A fifteen-minute walk brought Sparta through the municipal tubes to the grandiose lobby of the Mars Interplanetary Hotel.
    Sparta’s only luggage was the carefully packed duffle bag that rested lightly on her shoulder. Her instinct was to resist the bellgirl who reached for it as she approached the desk, but the social awareness in which she’d been trained, although she’d never felt it a part of her nature, reminded her that the Mars Interplanetary wasn’t exactly a youth hostel. She surrendered the duffle without resistance.
    She had not been at the desk half a minute when a man approached; disguising her wariness, she turned calmly toward him as he came too close, pushing into her personal space.

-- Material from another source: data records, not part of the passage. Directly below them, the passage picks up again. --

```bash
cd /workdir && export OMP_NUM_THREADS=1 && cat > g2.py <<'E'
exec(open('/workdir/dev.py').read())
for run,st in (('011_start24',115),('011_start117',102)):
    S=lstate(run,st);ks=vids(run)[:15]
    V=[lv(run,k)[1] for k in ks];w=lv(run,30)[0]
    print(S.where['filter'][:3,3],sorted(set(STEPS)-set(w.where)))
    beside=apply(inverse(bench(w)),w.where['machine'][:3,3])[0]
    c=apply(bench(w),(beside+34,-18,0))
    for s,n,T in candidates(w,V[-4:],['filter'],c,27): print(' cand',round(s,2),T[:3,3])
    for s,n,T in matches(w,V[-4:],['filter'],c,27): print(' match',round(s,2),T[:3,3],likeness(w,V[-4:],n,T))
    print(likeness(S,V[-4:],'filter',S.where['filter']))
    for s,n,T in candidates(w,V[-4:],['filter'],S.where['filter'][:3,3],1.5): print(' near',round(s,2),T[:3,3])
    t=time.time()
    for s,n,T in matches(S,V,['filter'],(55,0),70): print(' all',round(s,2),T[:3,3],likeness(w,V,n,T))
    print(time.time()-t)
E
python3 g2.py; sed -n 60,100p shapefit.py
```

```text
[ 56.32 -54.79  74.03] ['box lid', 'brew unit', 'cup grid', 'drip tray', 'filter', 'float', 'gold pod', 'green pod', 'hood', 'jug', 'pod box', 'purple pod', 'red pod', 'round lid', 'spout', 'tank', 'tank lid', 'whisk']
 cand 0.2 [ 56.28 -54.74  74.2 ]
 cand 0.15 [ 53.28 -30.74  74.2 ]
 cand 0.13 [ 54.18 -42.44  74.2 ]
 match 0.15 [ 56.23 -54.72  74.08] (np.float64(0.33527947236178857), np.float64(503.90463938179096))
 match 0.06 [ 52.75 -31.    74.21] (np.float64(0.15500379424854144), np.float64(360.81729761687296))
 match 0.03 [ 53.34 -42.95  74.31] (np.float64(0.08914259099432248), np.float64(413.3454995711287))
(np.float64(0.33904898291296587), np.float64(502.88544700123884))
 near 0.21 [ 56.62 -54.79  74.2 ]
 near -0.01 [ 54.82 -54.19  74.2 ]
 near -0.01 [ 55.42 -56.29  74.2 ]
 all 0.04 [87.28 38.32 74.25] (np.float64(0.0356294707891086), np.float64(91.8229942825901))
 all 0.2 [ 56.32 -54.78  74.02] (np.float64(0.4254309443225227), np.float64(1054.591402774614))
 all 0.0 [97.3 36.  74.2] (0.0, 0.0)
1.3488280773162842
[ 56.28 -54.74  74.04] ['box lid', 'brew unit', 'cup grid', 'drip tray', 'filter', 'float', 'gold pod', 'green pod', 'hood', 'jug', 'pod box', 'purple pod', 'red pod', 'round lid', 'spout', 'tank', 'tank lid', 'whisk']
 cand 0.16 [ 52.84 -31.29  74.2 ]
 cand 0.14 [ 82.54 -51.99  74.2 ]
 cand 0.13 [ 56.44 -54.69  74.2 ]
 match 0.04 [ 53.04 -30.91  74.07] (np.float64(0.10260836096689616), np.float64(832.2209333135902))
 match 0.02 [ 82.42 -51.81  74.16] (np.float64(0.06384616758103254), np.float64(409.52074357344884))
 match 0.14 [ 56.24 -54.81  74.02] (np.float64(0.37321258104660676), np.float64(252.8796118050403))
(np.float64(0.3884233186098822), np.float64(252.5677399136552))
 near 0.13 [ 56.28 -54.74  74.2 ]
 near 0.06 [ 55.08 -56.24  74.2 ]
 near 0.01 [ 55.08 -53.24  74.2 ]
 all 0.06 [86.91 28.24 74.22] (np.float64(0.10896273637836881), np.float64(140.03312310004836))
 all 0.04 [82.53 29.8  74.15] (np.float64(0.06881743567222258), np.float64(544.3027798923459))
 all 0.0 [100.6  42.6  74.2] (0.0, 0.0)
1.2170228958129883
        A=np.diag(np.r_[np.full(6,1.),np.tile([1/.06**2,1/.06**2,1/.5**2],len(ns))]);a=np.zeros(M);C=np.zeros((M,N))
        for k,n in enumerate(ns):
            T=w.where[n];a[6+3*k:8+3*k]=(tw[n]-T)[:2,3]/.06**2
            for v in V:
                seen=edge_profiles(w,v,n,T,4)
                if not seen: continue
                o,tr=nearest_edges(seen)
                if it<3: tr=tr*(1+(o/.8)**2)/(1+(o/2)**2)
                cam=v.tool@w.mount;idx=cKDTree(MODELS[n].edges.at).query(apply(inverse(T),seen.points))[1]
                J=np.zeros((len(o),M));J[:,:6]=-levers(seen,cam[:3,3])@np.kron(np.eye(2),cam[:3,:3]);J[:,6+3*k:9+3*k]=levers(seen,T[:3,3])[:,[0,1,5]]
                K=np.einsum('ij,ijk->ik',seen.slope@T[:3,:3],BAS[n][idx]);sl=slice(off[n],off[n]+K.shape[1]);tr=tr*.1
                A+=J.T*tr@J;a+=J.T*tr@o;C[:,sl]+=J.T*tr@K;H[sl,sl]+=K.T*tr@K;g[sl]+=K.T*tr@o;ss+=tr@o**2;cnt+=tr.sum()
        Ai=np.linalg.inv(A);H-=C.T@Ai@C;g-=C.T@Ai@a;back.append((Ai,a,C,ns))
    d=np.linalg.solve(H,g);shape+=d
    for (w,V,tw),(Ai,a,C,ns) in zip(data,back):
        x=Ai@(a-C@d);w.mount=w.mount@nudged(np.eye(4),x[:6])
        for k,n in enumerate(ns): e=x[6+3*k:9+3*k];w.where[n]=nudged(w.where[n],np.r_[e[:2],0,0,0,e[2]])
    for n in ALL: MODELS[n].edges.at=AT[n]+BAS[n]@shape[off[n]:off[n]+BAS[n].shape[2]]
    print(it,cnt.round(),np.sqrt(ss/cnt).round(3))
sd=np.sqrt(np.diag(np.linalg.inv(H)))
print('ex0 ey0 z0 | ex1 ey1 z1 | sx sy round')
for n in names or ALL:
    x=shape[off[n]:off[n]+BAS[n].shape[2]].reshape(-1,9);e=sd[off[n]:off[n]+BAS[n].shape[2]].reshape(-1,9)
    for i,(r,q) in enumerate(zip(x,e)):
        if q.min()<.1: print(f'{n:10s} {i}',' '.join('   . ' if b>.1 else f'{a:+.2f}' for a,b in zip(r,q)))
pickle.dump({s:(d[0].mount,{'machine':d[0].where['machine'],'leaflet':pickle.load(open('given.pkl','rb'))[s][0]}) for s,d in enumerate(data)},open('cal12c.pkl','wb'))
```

His blond hair was cut very short and he had skin of the peculiar burnt-orange color that comes from addiction to a tanning machine. His transparent eyebrows were lifted in a smile over his watery blue eyes, and all his yellow teeth were exposed. Sparta noted the wide gap between his upper incisors. He needed work.
He leaned even closer. “You are Inspector Troy?”
     
She nodded. Sparta needed no heightened perception to smell the rademas heavy on his breath. It was a common addictive stimulant.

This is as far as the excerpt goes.